Berbagai penelitian sebelumnya - terutama yang menggunakan organisme laut - menunjukkan bahwa kandungannya secara signifikan lebih rendah, yaitu sekitar 300 ppm.
Jumlah kandungan karbon ini mirip dengan kondisi pada masa pra-industri, dan tidak cukup untuk menjelaskan suhu yang jauh lebih tinggi pada periode Miosen awal.
Kegiatan manusia yang melepaskan gas karbon saat ini telah mendorong tingkat karbon dioksida (CO2) menjadi sekitar 415 ppm.
Pelepasan gas karbon oleh manusia ini diperkirakan akan mencapai 450 ppm dalam beberapa dekade mendatang - tingkat yang sama dialami oleh hutan di Selandia Baru 23 juta tahun lalu.

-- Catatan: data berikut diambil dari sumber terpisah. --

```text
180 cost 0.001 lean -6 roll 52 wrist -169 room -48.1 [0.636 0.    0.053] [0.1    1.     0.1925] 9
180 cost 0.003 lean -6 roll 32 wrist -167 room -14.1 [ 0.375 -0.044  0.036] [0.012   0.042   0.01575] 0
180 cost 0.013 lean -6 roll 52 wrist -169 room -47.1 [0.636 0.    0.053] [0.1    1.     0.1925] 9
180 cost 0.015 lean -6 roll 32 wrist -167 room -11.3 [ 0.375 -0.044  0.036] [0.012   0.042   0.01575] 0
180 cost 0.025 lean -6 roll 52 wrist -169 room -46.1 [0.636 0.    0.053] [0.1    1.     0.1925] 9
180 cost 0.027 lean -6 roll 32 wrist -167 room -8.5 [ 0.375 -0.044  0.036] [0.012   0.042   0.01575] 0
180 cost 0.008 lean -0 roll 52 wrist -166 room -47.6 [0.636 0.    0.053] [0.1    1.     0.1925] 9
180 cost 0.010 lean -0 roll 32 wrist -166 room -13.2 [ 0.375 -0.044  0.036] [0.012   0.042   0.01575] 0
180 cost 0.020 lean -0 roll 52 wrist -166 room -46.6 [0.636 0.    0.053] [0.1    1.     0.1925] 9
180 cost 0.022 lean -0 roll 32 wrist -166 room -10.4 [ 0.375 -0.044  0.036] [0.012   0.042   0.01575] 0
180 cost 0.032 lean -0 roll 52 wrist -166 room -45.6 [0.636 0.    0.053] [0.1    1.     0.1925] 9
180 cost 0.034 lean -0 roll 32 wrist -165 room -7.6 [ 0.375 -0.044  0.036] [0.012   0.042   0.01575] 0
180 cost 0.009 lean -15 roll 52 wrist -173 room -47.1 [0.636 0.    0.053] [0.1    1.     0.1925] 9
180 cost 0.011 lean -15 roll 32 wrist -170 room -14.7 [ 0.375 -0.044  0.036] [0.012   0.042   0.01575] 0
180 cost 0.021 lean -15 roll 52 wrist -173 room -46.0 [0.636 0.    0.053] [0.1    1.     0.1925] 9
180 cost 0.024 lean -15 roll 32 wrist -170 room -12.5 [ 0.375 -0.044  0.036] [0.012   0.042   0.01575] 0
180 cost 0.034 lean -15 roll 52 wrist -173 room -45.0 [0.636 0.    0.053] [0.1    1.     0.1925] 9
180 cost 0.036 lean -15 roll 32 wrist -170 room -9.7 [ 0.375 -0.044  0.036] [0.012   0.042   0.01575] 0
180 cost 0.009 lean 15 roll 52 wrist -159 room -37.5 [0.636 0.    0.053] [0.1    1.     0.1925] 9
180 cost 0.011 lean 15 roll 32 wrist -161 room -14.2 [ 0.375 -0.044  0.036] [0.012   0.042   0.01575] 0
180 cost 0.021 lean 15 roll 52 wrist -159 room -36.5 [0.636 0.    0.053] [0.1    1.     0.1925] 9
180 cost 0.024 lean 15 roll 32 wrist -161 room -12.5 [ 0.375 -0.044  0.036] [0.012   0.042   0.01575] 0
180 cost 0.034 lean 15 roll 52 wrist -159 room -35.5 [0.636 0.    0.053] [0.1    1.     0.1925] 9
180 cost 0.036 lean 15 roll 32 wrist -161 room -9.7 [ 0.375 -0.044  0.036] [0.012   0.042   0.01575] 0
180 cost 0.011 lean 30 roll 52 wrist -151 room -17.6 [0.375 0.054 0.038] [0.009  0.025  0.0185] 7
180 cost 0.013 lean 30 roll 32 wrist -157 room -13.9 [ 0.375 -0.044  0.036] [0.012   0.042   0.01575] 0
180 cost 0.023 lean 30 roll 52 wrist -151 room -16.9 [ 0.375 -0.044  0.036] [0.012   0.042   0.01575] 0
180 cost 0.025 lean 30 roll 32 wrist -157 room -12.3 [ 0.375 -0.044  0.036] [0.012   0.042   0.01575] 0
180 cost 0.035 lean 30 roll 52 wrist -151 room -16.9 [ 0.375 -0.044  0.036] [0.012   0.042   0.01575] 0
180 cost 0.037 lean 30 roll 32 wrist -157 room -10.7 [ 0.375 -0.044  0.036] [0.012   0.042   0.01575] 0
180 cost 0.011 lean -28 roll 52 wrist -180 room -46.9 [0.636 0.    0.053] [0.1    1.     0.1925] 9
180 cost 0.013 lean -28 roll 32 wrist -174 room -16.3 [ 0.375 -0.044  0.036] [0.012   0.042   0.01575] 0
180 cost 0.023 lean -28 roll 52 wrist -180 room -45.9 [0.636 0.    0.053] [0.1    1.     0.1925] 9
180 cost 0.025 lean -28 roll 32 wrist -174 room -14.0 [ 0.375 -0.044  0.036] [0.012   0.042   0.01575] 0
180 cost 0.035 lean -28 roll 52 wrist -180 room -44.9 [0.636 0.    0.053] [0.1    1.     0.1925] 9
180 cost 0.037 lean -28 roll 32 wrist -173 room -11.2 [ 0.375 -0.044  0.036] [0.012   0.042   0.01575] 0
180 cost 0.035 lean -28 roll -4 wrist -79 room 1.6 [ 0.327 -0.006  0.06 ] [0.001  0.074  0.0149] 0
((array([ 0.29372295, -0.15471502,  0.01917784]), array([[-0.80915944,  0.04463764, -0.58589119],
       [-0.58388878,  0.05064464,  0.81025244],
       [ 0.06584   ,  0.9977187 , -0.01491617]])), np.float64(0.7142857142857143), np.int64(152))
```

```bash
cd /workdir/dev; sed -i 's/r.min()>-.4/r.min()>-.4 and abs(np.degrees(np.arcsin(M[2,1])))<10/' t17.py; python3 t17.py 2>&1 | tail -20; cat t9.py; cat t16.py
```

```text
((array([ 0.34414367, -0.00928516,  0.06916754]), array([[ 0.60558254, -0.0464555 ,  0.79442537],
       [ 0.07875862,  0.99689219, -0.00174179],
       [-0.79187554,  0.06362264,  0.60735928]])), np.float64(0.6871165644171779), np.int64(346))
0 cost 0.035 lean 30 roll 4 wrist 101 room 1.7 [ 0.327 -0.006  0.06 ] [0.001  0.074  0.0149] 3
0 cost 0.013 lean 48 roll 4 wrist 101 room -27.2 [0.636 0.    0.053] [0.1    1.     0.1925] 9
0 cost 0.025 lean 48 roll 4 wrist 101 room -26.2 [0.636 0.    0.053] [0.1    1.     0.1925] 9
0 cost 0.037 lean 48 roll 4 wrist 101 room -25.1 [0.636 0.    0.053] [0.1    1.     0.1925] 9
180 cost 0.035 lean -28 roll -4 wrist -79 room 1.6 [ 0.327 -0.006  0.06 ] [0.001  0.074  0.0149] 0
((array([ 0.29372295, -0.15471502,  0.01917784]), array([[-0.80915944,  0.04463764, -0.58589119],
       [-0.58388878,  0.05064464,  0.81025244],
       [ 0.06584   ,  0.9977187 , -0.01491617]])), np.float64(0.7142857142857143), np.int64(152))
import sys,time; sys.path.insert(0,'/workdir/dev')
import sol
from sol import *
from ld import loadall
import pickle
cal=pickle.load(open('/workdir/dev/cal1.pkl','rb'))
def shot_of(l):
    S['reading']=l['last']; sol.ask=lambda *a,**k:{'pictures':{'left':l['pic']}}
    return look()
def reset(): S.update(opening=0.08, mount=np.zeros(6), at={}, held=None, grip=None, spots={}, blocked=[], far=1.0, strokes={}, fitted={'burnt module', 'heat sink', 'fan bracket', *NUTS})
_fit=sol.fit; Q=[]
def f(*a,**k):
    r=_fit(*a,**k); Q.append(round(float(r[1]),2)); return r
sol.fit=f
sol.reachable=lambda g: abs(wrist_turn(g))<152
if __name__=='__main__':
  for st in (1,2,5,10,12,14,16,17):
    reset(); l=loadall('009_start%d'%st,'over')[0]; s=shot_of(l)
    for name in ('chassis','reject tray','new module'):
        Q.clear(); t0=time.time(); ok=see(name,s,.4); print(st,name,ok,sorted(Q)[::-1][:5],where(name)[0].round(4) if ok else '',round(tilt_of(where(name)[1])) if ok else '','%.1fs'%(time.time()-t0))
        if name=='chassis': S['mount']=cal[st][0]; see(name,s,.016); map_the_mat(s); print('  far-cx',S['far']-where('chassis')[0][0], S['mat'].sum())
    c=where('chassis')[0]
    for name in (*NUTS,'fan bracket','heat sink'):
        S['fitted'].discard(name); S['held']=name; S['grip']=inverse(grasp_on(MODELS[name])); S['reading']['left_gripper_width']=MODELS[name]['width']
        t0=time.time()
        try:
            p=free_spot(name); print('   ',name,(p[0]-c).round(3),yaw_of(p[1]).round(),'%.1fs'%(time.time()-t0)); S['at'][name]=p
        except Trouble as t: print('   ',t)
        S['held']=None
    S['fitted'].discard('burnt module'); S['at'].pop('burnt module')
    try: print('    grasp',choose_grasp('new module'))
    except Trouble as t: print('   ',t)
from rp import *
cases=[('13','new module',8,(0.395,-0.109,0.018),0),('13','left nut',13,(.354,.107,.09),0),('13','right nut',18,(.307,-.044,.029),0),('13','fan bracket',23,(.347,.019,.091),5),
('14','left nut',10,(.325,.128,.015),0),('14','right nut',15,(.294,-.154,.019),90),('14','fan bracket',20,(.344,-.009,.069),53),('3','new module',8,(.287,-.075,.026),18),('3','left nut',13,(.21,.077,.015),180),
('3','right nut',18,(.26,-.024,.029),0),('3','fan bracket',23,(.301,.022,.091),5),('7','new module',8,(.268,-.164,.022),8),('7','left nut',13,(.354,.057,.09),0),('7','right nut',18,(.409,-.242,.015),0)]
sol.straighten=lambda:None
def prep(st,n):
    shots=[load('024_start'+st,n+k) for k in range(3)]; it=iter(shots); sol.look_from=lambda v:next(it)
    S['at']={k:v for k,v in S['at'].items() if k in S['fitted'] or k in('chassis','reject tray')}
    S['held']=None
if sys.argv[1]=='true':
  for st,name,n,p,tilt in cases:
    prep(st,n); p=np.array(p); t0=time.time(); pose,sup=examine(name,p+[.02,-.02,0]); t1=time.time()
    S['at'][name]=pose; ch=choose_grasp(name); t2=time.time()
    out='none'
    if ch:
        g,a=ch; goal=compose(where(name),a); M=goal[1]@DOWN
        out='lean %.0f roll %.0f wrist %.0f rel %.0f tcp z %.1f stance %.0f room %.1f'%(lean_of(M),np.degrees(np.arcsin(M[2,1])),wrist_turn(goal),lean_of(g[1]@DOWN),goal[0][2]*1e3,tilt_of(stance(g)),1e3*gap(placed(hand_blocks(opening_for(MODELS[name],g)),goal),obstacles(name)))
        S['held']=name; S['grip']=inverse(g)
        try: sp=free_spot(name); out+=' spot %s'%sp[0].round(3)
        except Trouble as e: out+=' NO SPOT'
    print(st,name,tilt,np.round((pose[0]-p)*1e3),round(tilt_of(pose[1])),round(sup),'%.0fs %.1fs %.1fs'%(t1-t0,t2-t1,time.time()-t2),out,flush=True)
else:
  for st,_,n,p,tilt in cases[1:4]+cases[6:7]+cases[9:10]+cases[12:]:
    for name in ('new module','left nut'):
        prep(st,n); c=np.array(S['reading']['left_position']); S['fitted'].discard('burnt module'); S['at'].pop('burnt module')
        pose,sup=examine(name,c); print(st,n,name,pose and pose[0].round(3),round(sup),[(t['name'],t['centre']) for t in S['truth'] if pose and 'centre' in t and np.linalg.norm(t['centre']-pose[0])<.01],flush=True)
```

Para peneliti juga menganalisa geometri stomata pada daun-daun dan ciri-ciri anatomi lainnya, dan membandingkannya dengan keberadaan daun-daun di masa modern.
Mereka memperlihatkan bahwa pepohonan sangat efisien dalam menyedot karbon melalui stomata, tanpa membuang banyak air melalui rute yang sama - tantangan utama bagi semua tanaman. Hal ini memungkinkan pepohonan untuk tumbuh di kawasan marginal.
Para peneliti mengatakan efisiensi yang lebih tinggi ini kemungkinan besar tercermin di kawasan hutan di garis lintang utara yang beriklim sedang, di mana lebih banyak didominasi wilayah daratan.
Apa yang diungkapkan temuan ini tentang situasi saat ini?
Ketika tingkat karbon dioksida mengalami kenaikan, banyak tumbuhan meningkatkan laju fotosintesanya, karena mereka dapat menghilangkan karbon dari udara dengan lebih efisien, dan menghemat air saat melakukannya.
Baca Juga: Peneliti Temukan Fosil Daun Berusia 23 Juta Tahun, Seperti Apa Bentuknya?
Data dari satelit NASA menunjukkan efek "penghijauan global" terutama karena peningkatan kadar karbon dioksida yang dilepaskan oleh aktivitas manusia selama beberapa dekade terakhir.
Diperkirakan bahwa seperempat hingga setengah dari lahan bervegetasi di planet ini telah mengalami peningkatan volume daun pada pepohonan dan tumbuhan sejak sekitar 1980.
Efeknya diperkirakan akan terus berlanjut saat tingkat karbon dioksida (CO2) meningkat.
Tetapi para peneliti tersebut mengatakan bahwa kita tidak bisa berasumsi bahwa ini adalah kabar baik.
Peningkatan penyerapan CO2 tidak akan mendekati kompensasi untuk apa yang dilepaskan oleh aktivitas manusia ke udara.
Dan, karena sebagian besar kehidupan tanaman saat ini berevolusi di dunia beriklim sedang, yang rendah CO2, beberapa ekosistem alam dan pertanian dapat sangat terganggu oleh tingkat CO2 yang lebih tinggi, bersamaan dengan kenaikan suhu dan pergeseran curah hujan yang dihasilkannya.